JD Wetherspoon plc v Van de Berg & Co Ltd and others
Property agent – Fiduciary duty – Dishonesty – Defendants retained to advise on acquisition of properties by claimant public house chain – Transactions where claimant advised to acquire leasehold when freehold available – Further transactions where property referred to rival of claimant – Whether defendants owing fiduciary duties – Whether breach of duty – Whether liability for dishonest assistance arising – Claim allowed in part
The claimant was a public house operator, which for several years employed the first defendant company as its property finder and consultant. The second defendant was the sole director of the first defendant and, with his family, owned the shares in that company. He worked closely with the claimant’s chairman during the period in question. The third and fourth defendants were employees and directors of the first defendant. Over the period of its retainer, the first defendant introduced numerous properties to the claimant and received £14m in fees for its work. There was no written contract. The defendant was at first paid a retainer of £20,000 pa plus commission of £10,000 on each property acquired but, from 1999 onwards, an annual flat fee was negotiated instead for its services. The first such fee was £2m but subsequent fees were lower because the claimant acquired fewer sites.

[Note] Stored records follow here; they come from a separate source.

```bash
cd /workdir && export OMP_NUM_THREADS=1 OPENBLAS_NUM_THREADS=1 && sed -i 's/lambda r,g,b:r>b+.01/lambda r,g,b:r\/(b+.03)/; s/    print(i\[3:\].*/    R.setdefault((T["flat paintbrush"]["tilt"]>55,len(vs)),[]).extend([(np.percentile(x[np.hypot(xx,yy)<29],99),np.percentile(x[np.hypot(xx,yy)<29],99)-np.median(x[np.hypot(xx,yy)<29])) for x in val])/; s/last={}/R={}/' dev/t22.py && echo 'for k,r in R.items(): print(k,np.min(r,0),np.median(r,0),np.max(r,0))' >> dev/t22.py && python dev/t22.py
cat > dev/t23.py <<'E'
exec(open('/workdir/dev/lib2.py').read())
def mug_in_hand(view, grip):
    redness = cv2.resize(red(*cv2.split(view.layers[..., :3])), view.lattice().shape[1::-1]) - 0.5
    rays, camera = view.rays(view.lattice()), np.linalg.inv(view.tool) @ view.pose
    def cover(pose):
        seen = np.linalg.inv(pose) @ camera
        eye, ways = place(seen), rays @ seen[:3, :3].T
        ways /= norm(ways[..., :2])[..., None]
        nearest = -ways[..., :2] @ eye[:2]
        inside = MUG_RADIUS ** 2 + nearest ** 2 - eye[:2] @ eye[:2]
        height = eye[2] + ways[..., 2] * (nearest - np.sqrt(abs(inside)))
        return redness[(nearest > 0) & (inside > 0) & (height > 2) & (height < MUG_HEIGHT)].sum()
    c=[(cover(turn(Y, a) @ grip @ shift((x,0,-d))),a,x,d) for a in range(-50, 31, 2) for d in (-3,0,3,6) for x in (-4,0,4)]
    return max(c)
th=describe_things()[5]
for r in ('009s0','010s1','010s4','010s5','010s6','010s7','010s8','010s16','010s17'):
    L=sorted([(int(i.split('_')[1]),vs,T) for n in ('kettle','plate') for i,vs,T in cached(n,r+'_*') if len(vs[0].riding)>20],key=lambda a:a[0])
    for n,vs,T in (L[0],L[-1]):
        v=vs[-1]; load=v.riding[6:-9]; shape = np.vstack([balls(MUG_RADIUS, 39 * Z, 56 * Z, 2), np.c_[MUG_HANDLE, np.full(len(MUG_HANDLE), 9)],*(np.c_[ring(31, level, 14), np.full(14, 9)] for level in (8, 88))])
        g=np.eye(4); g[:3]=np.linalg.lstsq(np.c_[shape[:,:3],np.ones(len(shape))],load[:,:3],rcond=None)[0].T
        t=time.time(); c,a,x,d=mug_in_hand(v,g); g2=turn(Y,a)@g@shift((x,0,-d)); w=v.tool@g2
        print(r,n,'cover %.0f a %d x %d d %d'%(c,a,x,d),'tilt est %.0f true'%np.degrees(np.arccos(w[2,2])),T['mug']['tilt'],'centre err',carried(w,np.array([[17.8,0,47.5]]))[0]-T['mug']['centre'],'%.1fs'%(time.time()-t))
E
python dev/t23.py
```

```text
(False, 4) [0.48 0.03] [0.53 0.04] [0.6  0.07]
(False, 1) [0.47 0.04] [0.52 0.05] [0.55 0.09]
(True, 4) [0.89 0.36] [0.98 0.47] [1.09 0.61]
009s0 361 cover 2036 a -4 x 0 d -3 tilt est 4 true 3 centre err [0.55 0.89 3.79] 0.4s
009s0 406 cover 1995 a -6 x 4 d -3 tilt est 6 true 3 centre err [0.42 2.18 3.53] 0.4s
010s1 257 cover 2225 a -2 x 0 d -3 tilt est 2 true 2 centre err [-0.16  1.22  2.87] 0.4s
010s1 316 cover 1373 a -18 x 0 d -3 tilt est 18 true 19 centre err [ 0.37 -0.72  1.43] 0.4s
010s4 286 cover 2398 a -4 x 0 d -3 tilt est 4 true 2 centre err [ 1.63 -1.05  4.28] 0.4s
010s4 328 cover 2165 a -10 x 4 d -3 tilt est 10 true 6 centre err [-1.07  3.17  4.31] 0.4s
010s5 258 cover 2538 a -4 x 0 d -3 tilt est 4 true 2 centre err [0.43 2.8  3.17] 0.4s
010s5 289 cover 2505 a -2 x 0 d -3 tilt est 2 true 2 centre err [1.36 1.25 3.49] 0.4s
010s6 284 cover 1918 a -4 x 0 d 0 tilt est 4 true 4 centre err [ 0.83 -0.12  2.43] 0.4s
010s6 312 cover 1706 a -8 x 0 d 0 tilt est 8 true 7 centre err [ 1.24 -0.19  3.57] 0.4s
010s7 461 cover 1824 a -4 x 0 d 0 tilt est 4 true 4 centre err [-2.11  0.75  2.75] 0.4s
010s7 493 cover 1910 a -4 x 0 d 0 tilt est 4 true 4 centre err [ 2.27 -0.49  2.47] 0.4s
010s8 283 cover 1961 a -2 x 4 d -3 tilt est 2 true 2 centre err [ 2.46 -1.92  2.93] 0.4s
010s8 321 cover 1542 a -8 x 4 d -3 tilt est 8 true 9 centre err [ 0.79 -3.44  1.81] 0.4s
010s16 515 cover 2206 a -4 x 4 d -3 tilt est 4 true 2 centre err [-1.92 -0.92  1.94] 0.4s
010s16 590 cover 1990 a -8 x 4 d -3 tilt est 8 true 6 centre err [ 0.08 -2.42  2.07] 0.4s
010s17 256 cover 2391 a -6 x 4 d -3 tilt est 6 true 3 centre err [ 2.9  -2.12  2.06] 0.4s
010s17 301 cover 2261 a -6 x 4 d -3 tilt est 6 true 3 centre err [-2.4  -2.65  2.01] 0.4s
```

In 2005, the claimant summarily terminated the first defendant’s retainer and brought proceedings against the defendants, alleging misconduct in respect of various transactions. It brought two actions: (i) a first action alleging that, between 2002 and 2005, the defendants had introduced four properties to a rival of the claimant in breach of their duty to act exclusively for the claimant; and (ii) a second action in respect of 12 transactions between 1993 and 1998, alleging that the defendants had advised the claimant to enter into leases of properties of which the freehold had been available, while dishonestly diverting the freehold to other purchasers. The claimant alleged breach of contract against the first defendant and conscious and deliberate breach of fiduciary duty, fraud and dishonesty against all four defendants. The first defendant counterclaimed for damages for wrongful termination of its contract.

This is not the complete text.